A principal coordinate analysis (PCoA) was consistent with the population structure as inferred by the Bayesian cluster analysis in STRUCTURE. The first two axes explained 61% of individual genetic variance (Figure 4). Two clusters were observed in the PCoA plot: one fairly contained cluster and the other being broad and loosely organized. Individuals sampled from MS were present in both clusters, where individuals sampled from central MS (MS-Central) appear localized to the bottom right quadrant (red diamonds, Figure 4) and individuals sampled from the MS Gulf Coast (MS-Coast) cluster with individuals from AL, FL and other states. Individuals sampled from AL are broadly distributed throughout the larger cluster, indicating a high degree of individual genetic variation. Individuals from FL also presented a similar pattern. Sampled individuals from TX (all collected from a single site) did not form a tight cluster, but grouped with samples from AL, FL, LA and SC. Georgia; these individuals from these states, however, form a very tight cluster within the broad cluster (Figure 4), overlapping within a subset of the AL, LA, MS and SC individuals, potentially indicating genetic relationships among geographically disparate populations.
The genetic differentiation was evaluated between the MS-type cluster and all other individuals based on inferences from STRUCTURE and the PCoA. Ambiguous individuals were lumped with the AL-type in an analysis of molecular variation (AMOVA; Table 3); this grouping was derived because of the low value of admixture from STRUCTURE (mean α = 0.165) and the high proportion of assignment to the AL-type in ambiguous individuals (<0.90, but >0.50).
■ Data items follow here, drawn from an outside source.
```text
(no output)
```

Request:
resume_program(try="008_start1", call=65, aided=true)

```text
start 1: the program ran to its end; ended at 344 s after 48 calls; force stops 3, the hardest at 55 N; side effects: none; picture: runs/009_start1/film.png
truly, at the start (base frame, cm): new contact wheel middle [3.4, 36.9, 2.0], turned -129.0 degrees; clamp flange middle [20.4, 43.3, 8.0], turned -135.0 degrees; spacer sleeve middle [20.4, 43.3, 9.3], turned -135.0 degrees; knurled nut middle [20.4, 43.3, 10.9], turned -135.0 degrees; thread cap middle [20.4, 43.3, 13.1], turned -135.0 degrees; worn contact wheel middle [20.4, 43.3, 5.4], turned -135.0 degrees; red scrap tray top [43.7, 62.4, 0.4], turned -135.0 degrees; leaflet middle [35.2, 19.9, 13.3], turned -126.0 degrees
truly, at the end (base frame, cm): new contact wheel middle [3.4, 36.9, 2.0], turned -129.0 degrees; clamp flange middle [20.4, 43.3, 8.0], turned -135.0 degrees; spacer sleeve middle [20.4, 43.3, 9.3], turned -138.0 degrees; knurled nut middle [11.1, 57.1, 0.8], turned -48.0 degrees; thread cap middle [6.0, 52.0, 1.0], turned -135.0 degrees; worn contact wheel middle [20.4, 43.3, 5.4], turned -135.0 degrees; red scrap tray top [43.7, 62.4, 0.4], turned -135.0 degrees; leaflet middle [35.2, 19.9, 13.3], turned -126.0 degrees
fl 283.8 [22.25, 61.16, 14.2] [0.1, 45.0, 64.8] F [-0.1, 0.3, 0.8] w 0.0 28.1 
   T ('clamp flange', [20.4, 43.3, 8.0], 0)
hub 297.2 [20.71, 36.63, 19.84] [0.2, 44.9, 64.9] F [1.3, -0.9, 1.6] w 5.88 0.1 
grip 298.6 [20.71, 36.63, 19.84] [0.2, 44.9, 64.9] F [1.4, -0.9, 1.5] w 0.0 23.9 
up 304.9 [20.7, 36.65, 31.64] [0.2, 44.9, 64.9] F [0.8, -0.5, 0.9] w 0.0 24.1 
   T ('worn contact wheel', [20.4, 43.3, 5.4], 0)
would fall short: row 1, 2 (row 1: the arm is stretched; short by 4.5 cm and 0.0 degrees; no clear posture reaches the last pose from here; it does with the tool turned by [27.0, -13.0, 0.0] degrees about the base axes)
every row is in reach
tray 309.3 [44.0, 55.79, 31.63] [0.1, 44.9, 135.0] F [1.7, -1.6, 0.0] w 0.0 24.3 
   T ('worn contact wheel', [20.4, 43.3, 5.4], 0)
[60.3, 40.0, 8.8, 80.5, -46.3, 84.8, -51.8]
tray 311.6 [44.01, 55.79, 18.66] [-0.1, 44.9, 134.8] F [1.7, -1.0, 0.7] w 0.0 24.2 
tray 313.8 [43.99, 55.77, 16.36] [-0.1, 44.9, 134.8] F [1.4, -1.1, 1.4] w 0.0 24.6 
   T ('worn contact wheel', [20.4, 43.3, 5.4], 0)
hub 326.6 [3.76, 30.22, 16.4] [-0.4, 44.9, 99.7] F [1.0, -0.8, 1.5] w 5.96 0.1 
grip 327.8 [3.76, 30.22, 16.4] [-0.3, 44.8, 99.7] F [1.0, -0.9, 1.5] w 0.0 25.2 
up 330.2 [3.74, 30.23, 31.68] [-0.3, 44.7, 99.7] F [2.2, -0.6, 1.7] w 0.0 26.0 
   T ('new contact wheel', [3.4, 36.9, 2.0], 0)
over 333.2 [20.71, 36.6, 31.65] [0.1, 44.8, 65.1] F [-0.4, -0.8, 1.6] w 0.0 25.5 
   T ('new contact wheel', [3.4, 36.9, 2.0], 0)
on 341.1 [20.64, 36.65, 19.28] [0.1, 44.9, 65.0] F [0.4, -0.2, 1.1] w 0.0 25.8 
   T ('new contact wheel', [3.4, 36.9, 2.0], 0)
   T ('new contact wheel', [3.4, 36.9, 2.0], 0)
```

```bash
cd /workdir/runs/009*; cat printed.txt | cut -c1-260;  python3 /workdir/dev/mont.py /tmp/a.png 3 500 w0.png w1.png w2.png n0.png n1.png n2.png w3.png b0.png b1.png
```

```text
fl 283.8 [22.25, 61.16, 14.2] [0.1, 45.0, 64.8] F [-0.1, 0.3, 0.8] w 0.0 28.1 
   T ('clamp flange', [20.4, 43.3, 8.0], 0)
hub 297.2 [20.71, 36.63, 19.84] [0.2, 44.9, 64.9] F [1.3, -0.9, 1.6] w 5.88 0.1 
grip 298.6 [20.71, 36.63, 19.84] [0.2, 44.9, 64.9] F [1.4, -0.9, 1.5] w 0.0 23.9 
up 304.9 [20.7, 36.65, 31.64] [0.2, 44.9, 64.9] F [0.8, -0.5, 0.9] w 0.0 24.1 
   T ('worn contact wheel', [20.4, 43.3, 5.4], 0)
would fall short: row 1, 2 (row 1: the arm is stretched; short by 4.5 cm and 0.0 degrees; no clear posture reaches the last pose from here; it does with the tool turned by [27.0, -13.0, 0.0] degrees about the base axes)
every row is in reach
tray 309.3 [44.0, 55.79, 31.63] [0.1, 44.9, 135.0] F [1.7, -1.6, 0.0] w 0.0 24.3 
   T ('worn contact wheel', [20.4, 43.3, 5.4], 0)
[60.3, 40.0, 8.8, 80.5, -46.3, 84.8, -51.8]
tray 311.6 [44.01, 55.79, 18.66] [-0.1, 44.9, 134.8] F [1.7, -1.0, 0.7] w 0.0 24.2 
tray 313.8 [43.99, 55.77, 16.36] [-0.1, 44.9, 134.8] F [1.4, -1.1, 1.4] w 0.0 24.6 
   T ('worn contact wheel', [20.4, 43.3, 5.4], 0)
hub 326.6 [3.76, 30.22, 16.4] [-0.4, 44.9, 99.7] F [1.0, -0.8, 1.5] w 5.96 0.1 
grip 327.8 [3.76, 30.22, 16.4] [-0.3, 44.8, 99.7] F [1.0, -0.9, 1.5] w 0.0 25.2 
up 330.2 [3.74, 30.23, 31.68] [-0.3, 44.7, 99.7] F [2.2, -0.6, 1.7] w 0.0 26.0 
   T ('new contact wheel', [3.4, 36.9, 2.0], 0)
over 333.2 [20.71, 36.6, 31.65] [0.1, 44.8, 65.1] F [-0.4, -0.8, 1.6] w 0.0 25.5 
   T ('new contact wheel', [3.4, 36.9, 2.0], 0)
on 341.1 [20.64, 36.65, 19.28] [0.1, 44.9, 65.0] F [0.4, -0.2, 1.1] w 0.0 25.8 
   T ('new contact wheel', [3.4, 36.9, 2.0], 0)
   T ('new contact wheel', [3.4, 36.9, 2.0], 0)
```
We observed a significant genetic differentiation (FST = 0.363, P < 0.001) between the groups as defined above.

3. Discussion

The detection of two distinct genetic lineages throughout the invaded region is consistent with other published research on the cogongrass invasion in the US [29,30,31,36]. This analysis, however, demonstrated that one of those two genetic lineages (the dominant AL-type) has been responsible for the majority of the spatial spread and persistence in the US. The dominant AL-type lineage is more heterogeneous, widespread, and is genetically distinct (FST = 0.363, P < 0.001) from the MS-type lineage, even when inclusive of ambiguously assigned individuals. A two-lineage scenario provided the only evidence of strong population structuring throughout the invaded US range. The majority of individuals sampled for this work were assigned with a 90% or greater probability to the AL-type lineage (Figure 2). The other detected genetic group (the MS-type) appears to be geographically constrained to central MS (Figure 2). This pattern may be due to the reduced competitive or dispersal ability of this lineage, lack of anthropogenic activity promoting its spread or other potentially heritable fitness factors restricting its ability to spread from this region.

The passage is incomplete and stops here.